Why is this happening, and what can I do to fix it?

网友答案:

In your second version newNode is a simple value, not a function. So haskell evaluates it exactly once and then gives you the result of that evaluation whenever you access newNode.

A word of warning: Using unsafePerformIO on anything other than an IO action which you know to be referentially transparent is dangerous. It might interact badly with some optimizations and just generally not behave like you expect. There's a reason it's got the word "unsafe" in its name.

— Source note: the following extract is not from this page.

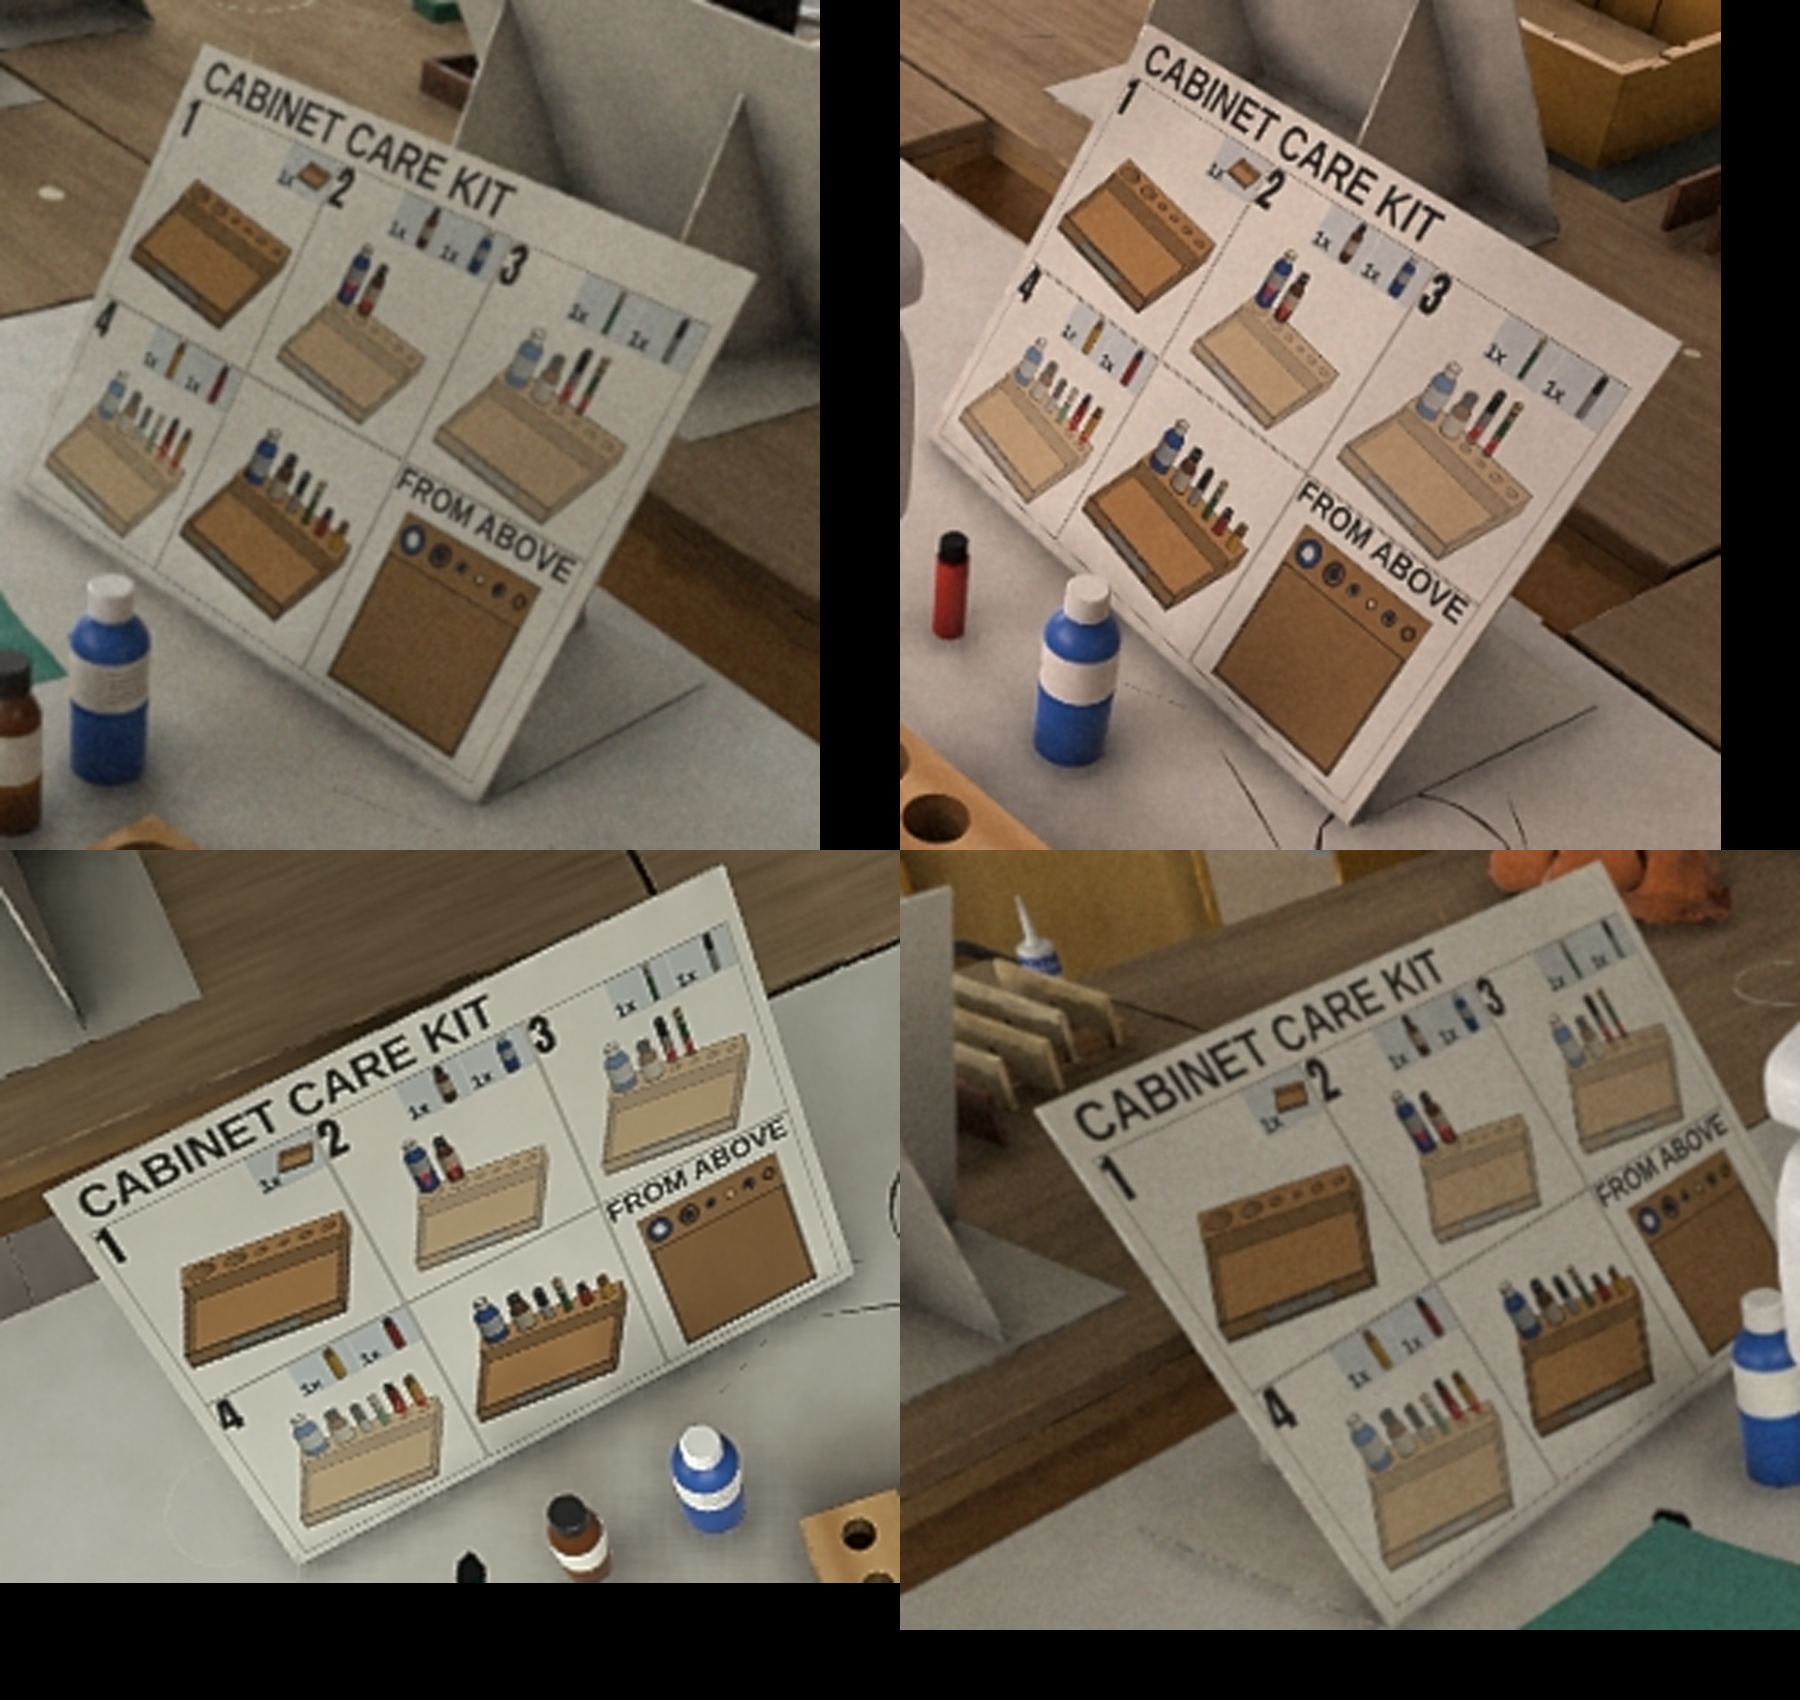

As a way to play around with unsafePerformIO your code is fine, but if you ever want to use something like it in real code, I'd strongly encourage you to reconsider.

网友答案:

Just as a clarification: for an application like the one you seem to be building, creating an IORef using unsafePerformIO is quite normal, and allows Haskell's closest approximation to global variables in procedural languages. What is probably not wise is using it in your actions. For example, newNode is probably best written as:

newNode = do i <- readIORef counter
             writeIORef counter (i+1)
             return i

And then any place you intend to call newNode should be an IO action itself.

One other little detail: counter will have the type IORef Integer by default unless you change this using default. Don't try to give it a generic type like Num a => IORef a: that way danger lies.

网友答案:

Yous shouldn't use such constructs in a normal programming, as the compiler may apply various optimizations that kill the desired effect or make it unpredictable. If possible, use something like the State monad instead. It's cleaner and will always behave like you want. Here you go:

-- This function lets you escape from the monad, it wraps the computation into a monad to make it, well, countable
counter :: (State Int x) -> x
counter = flip evalState 0

-- Increments the counter and returns the new counter
newNode :: State Int Int
newNode = modify (+1) >>= get

Please see what sepp2k sad for the answer to your question. What you explain is particularly useful, if you have something global available (like configs), unlikely to change, which must be available from nearly everywhere. Use it wisely, as it is against the basic principle of purity. If it's possible, use monads instead (like I explained).